CARTA PARA O MENINO DE LUZ*
Ei,
leãozinho, vamos dançar? Por aqui as folhas não demoram a renovar
as tardes de outono. Que assim seja, pois, para que possa girar,
sempre, a roda dessa morte-vida, a propósito da sua partida, que
marcara uma série de rompimentos inevitáveis e necessárias às
relações, em si mesmas, viciadas, o que outrora nos remetera aos
ensinamentos de Buda. Para além dos nossos desejos, que se
materializavam a cada passo e a cada compasso, sob a aliança entre
uma sensibilidade e uma inteligência raramente comungadas, as
experiências acumuladas em nossa trajetória emancipada não
haveriam de anular as possibilidades de sermos surpreendidas, a
qualquer momento. Talvez porque você não projetasse as suas sombras
no mundo, jamais poderíamos mensurar o peso que se escondia por
detrás da sublimação poética mais pura, da qual trataram
Bachelard (2002) e Calvino (1990), por meios diferentes, a despeito
da densidade em nossas confissões trocadas nas intermitências de
rotinas atribuladas, pelas noites de uma estrada inquieta, a mesma
que te levaria a uma viagem sem retorno. Nunca imaginamos que
fôssemos te perder em um salto fatal, que você pudesse cair direto
dos seus sonhos, assim. Você não tem juízo, menino? Não sabia que
eles são feitos de céu e carmim? Gostaríamos de ter coragem para
voarmos ao seu lado, mas ainda me restam as agruras da vida, os
martírios em flor. Estamos a semear a terra que nos revolve às
sensações do primeiro instante, desde a incredulidade do seu nome,
ao drama que nos fez correr pela cidade vazia, atravessar templos
sagrados, enfrentar as bestas e as feras do inferno de Dante. Ainda
temos o calor do nosso último abraço, que irradiamos às luzes de
uma clínica, onde compusemos o triângulo da paz, com agulhas
espetadas.
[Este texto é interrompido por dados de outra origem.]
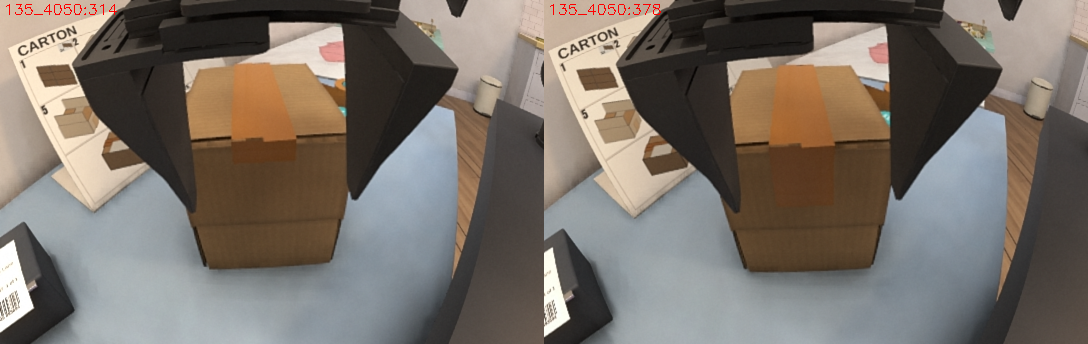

Ainda temos a espada de São Jorge, que você replantara,
para melhor guerrearmos, as pétalas coloridas das flores que você
regava, sob os nossos ares de escravas brancas, ali, onde a sua
leveza, por tão breve, fizera levitar, também, o fardo da nossa
jornada. Tudo acontecera naquele dia, em que ansiávamos por te
contar a nossa nova descoberta, sobre a possibilidade do jogo como
estratégia política de profanação, o que você fazia tão bem,
pelas algaravias
lúdico-pedagógicas, como artista e pensador. Nós, que andávamos a
te querer em meio às máscaras duvidosas do carnaval, por
seu-cuidado-de-si-que-também-nos-cuidava, nós, como Genésio, filho
do vento, que nem mais a brisa acolhe,
nos tornáramos irmãs da sua delicadeza. Bem aventurada a intuição
da urgência que tivemos em te entregar as Epístolas
Profanas,
que lhe foram roubadas em um lapso de conveniência reparada, o que
nos proporcionara mais um ritual de encontro e despedida, a encomenda
insólita que, dentre outras coisas, nós te confiamos, essa palavra
que se aplica muito pouco, e o crepúsculo anônimo no qual, em vão,
te procurávamos, para curar o nosso abandono. Seguiremos a garimpar
a mito-poética-performativa, nas terras áridas dos sertões
infinitos, em memória dos seus sonhos, e a defender a epistemologia
implícita em nosso fazer, sobre o solo empobrecido de uma tradição
científica. Devemos esclarecer, ainda, que a artista não é, mesmo,
uma ser especial, senão daquele modo, que Agambem (2007) explicara
muito bem, pela comum humanidade da sua revelação, não, apenas, em
função da obra que comunica, como, também, das condições
elementares que precisa para bem fazê-lo, e que não lhe foram
dadas, a exclusão social que nos é acusada, e que nos cabe
reivindicar, pelo convencimento, todavia, frente aos discursos duros
que não cansam de repetir, sem diferenciar, toda espécie de
administrador, político e economista. Em contrapartida, não vemos
outra operária mais empenhada em seu ofício. Nós, que poderíamos
ter respondido em palavras quando você nos escrevera TE AMO,
julgávamos que pudéssemos fazê-lo com desenhos e gestos, ou,
ainda, que fosse possível amar em silêncio.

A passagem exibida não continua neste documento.